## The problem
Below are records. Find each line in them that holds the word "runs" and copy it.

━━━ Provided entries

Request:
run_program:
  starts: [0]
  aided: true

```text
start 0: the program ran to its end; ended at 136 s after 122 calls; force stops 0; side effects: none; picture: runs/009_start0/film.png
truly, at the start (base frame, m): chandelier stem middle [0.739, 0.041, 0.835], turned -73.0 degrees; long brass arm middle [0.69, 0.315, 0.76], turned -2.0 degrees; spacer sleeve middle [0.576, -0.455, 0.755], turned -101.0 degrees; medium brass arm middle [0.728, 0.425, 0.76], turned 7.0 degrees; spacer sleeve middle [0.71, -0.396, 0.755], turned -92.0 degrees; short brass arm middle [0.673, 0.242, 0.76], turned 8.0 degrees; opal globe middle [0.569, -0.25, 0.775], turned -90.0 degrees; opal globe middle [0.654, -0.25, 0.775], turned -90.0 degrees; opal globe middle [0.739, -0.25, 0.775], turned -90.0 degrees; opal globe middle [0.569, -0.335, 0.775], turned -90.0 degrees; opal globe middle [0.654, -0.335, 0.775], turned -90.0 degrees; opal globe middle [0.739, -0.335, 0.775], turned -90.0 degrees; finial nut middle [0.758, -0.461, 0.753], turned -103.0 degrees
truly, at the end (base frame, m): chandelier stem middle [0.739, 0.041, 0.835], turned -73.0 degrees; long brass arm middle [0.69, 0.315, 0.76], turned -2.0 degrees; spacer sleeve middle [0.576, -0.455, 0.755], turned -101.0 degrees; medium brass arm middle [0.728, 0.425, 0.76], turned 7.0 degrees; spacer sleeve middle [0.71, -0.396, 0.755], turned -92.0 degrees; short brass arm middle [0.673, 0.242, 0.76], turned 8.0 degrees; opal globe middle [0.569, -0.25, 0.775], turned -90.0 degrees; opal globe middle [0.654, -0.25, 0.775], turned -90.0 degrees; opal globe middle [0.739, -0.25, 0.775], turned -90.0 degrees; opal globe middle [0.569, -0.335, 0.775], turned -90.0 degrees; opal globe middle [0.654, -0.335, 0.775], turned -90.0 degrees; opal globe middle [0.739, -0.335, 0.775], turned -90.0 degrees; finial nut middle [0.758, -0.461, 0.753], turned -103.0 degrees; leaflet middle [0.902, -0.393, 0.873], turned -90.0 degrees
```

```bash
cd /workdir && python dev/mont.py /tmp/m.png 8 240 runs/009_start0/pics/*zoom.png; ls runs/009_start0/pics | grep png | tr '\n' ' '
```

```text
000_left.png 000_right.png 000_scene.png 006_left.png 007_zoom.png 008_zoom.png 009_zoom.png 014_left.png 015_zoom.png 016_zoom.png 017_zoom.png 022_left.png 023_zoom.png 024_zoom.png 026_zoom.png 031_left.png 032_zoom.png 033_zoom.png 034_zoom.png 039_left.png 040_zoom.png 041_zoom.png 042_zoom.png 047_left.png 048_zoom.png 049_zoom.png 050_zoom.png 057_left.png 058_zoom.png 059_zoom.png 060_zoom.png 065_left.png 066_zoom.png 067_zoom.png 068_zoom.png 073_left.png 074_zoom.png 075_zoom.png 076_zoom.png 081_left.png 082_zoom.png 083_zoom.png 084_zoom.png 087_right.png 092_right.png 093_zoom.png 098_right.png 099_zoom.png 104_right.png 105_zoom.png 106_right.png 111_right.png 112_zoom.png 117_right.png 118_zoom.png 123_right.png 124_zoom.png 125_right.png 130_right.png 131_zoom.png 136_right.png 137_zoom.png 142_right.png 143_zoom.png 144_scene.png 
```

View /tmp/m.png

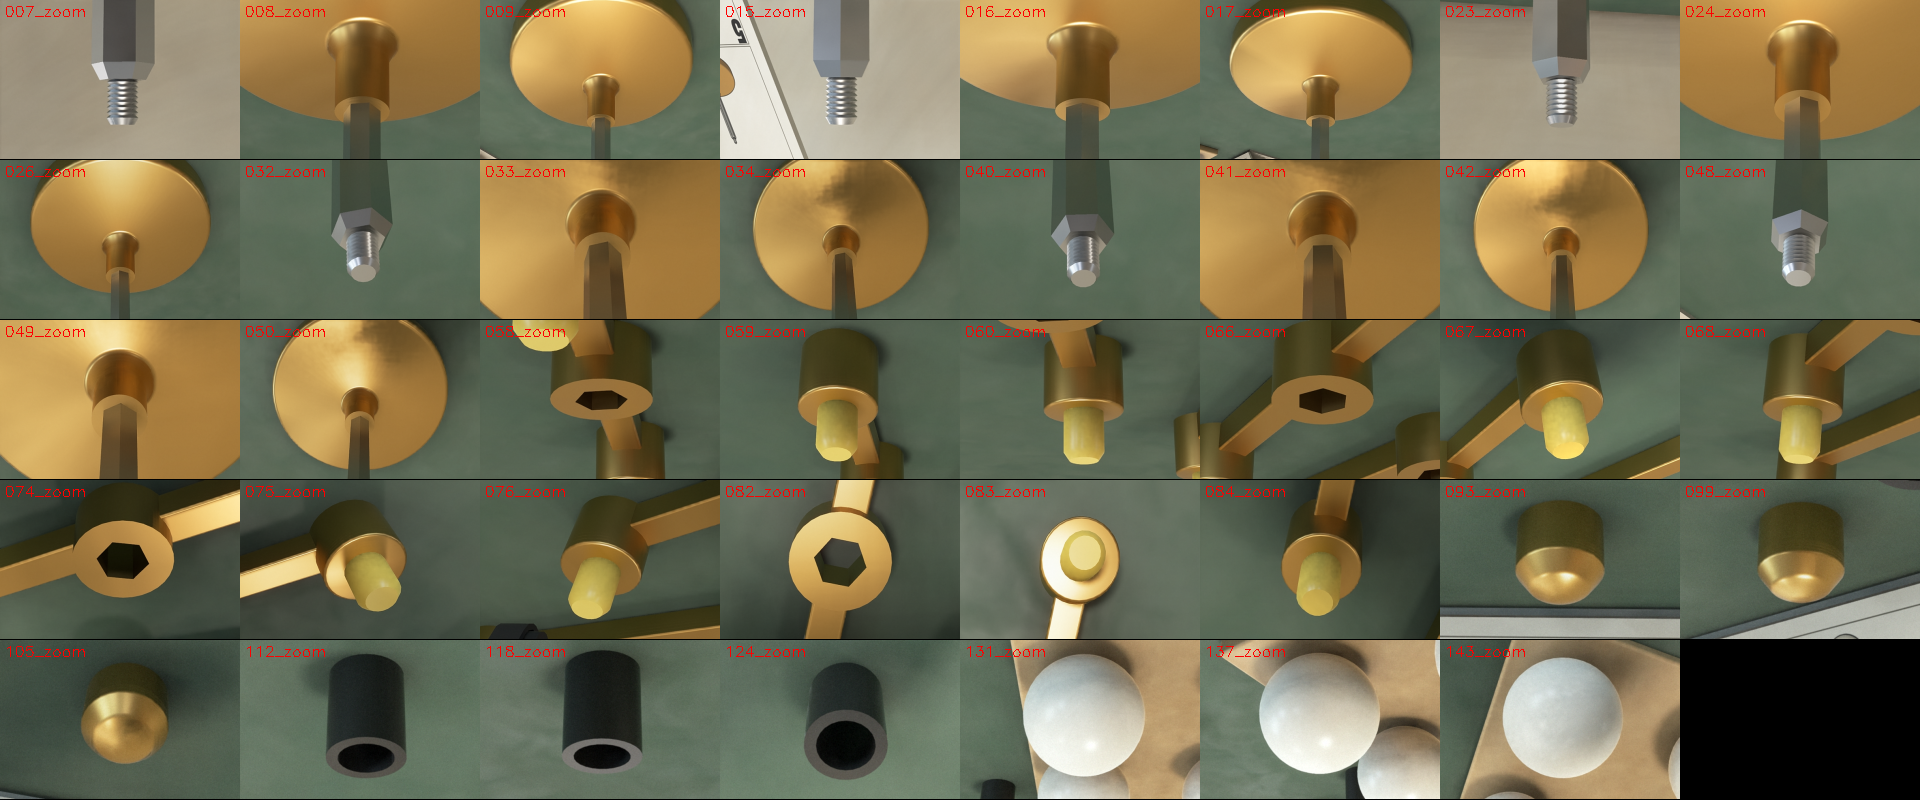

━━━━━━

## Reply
start 0: the program ran to its end; ended at 136 s after 122 calls; force stops 0; side effects: none; picture: runs/009_start0/film.png
cd /workdir && python dev/mont.py /tmp/m.png 8 240 runs/009_start0/pics/*zoom.png; ls runs/009_start0/pics | grep png | tr '\n' ' '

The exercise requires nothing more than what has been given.